Telles que rédigées, ces nouvelles dispositions portent à confusion. La condition de diplôme n’apparaissant plus dans ce texte, il semble donc que toute personne (“les prestataires concernés”) pourra exploiter un site web de produits d’optique-lunetterie, à la condition toutefois de faire appel à un “professionnel de santé qualifié” pour la fourniture d’informations et de conseils. Qu’est-ce qu’un professionnel de santé qualifié ? Rien n’indique qu’il s’agisse obligatoirement d’un opticien-lunetier diplômé. Il serait souhaitable que le texte définitif soit rédigé dans des termes plus clairs pour lever cette incertitude.

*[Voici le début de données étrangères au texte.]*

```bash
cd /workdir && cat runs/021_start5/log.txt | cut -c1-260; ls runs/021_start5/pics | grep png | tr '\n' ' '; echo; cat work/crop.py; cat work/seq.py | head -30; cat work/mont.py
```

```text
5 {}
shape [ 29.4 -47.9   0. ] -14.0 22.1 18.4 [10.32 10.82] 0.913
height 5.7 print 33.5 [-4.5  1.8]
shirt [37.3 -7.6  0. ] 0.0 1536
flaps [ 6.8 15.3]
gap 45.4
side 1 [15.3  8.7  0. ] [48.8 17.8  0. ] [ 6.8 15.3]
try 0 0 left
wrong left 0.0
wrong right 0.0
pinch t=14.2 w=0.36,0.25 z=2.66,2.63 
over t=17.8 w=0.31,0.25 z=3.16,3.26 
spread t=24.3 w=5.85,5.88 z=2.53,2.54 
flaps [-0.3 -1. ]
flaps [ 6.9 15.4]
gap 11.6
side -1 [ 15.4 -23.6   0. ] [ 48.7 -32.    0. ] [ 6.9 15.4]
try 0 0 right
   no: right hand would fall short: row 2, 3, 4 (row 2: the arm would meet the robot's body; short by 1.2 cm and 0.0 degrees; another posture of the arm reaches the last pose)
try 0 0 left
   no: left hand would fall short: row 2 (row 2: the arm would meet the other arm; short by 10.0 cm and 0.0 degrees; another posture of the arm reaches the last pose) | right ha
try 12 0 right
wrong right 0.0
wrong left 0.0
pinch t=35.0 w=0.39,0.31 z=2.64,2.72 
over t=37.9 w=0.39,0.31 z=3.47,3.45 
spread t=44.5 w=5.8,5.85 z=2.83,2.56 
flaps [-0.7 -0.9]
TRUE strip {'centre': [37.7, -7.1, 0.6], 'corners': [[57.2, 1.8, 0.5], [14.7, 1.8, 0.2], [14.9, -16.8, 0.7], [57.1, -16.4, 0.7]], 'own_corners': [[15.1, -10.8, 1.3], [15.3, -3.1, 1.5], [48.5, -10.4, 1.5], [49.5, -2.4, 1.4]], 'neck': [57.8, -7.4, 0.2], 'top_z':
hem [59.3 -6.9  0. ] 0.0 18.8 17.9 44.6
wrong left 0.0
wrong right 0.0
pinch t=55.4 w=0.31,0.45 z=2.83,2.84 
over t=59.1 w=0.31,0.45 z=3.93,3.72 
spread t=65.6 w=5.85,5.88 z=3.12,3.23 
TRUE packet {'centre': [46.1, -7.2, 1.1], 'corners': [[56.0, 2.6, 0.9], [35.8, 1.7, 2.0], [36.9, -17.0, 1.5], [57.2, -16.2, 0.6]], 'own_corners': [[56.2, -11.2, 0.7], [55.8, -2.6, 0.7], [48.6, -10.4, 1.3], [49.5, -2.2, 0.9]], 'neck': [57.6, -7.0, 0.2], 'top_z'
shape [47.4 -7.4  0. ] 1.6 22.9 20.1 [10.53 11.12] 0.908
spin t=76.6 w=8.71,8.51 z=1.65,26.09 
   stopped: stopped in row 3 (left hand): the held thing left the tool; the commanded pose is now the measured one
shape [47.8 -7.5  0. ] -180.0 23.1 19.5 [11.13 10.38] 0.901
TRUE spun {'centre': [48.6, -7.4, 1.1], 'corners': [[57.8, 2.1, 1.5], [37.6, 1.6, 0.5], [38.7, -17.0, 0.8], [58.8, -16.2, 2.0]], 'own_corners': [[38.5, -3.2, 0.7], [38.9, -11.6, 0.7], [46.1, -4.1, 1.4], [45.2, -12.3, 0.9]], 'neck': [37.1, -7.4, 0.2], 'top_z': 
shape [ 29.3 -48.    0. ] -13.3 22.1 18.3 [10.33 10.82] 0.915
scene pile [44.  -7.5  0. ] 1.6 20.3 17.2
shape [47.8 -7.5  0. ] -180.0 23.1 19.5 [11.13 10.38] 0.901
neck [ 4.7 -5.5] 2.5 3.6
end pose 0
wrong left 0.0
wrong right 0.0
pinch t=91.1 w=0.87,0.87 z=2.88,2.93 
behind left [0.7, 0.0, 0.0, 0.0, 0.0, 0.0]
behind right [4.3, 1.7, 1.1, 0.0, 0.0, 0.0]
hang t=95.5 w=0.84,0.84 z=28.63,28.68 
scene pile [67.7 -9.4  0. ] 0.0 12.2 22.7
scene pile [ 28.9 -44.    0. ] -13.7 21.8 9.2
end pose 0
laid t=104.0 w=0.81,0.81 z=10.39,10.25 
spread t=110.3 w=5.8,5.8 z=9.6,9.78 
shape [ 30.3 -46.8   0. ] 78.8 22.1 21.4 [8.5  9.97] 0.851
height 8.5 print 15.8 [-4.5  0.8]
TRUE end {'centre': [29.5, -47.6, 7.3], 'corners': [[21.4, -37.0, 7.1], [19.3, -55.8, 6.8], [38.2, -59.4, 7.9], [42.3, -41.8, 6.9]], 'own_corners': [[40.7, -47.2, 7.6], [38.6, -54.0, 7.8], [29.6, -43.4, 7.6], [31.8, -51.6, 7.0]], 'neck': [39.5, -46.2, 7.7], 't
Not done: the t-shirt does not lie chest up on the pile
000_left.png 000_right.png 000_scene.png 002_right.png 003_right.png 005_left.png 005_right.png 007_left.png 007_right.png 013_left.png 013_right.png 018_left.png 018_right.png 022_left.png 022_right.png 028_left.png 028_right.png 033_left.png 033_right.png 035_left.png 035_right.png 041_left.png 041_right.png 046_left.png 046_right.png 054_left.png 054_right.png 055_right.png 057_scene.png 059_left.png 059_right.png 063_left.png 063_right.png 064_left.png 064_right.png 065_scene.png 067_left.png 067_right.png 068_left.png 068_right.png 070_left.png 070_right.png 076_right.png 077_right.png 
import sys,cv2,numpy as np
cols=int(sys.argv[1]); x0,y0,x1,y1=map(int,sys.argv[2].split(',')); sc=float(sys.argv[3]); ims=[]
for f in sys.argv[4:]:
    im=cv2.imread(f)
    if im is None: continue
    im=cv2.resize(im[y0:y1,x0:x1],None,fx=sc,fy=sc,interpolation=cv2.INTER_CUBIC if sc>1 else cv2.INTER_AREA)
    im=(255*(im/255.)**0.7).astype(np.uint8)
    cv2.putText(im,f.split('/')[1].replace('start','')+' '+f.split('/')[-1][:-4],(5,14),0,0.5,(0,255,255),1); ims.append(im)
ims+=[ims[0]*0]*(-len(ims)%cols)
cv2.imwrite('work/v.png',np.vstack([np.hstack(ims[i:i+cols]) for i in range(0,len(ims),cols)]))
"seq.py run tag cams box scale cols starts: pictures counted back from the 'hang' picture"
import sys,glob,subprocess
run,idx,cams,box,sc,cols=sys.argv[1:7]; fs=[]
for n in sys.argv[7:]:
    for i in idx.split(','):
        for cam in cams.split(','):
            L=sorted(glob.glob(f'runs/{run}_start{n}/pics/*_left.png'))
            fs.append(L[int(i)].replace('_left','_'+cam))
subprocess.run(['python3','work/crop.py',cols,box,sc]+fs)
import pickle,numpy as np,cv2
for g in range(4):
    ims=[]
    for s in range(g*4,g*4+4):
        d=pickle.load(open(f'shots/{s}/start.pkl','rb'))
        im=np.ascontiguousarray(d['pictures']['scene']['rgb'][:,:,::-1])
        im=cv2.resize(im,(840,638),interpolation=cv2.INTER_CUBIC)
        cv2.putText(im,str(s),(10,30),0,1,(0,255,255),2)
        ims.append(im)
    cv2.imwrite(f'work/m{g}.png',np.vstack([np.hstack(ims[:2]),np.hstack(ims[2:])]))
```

*********************************

(1) Plus précisément, la législation française n’interdit pas expressément la vente en ligne de lunettes et lentilles de vue. Mais les dispositions actuelles ne permettent pas en pratique d’utiliser ce canal de vente en France. Ainsi, parce qu’elle n’autorise pas expressément ce mode de distribution, la réglementation française actuellement en vigueur est considérée, par les instances européennes, comme non conforme au droit communautaire.
(2) Projet de loi n°3508, renforçant les droits, la protection et l’information des consommateurs, déposé le 1er juin 2011; Le rapport n°3632 de la Commission des affaires économiques du 6 juillet 2011 et discussions à l’Assemblée Nationale peut être consulté sur www.assemblee-nationale.fr ; Le projet de loi a été voté par l’AN le 11 octobre 2011 et doit maintenant être examiné par le Sénat.
(3) Voir les articles L.4211-4, L.4362-1 et s., L.4363-1 et s. du Code de la santé publique. Par ailleurs, les produits d’optique-lunetterie sont considérés comme des dispositifs médicaux, dont la commercialisation est régie par les articles L. 5211-1 et R. 5211-1 et s. du Code de la santé publique.
(4) Communiqué de la Commission Européenne du 18 septembre 2008 accessible à http://europa.eu/rapid/pressReleasesAction.do?reference=IP/08/1354&format=HTML&aged=1&language=FR&guiLanguage=en
(5) Arrêt CJUE du 2 décembre 2010, affaire C-108/09 Ker-Optika bt / ÁNTSZ Dél-dunántúli Regionális Intézete.
(6) Voir discussions à l’Assemblée Nationale : 2e séance du vendredi 30 septembre 2011 portant sur les articles 5 bis et 6 du projet de loi. Les derniers amendements votés créent ou modifient les articles L.4362-9, L.4362-9-1, L.4362-10 et L.4363-4 du Code de la santé publique ainsi que les articles L.121-20-2, L.121-20-6 et L.121-20-7 du Code de la consommation.
(7) Une procédure de certification telle que prévue par le Code de la sécurité sociale devrait être établie par la Haute Autorité de santé. Voir notamment article L.161-38 du Code de la sécurité sociale : “La Haute Autorité de santé est chargée d’établir une procédure de certification des sites informatiques dédiés à la santé et des logiciels d’aide à la prescription médicale ayant respecté un ensemble de règles de bonne pratique.(…)”
(8) Article L.4362-1 al.5 du Code de la santé publique : “Peuvent exercer la profession d’opticien-lunetier détaillant les personnes titulaires d’un diplôme, certificat (…).”, et article L.4362-9 al.1 du Code de la santé publique : “Les établissements commerciaux dont l’objet principal est l’optique-lunetterie, leurs succursales et les rayons d’optique-lunetterie des magasins ne peuvent être dirigés ou gérés que par une personne remplissant les conditions requises pour l’exercice de la profession d’opticien-lunetier.”
(9) Articles 5bis et 6 du projet de loi renforçant les droits, la protection et l’information des consommateurs devant être codifiés aux articles L.4362-9 al.1 du Code de la santé publique, et L.121-20-6 du Code de la consommation.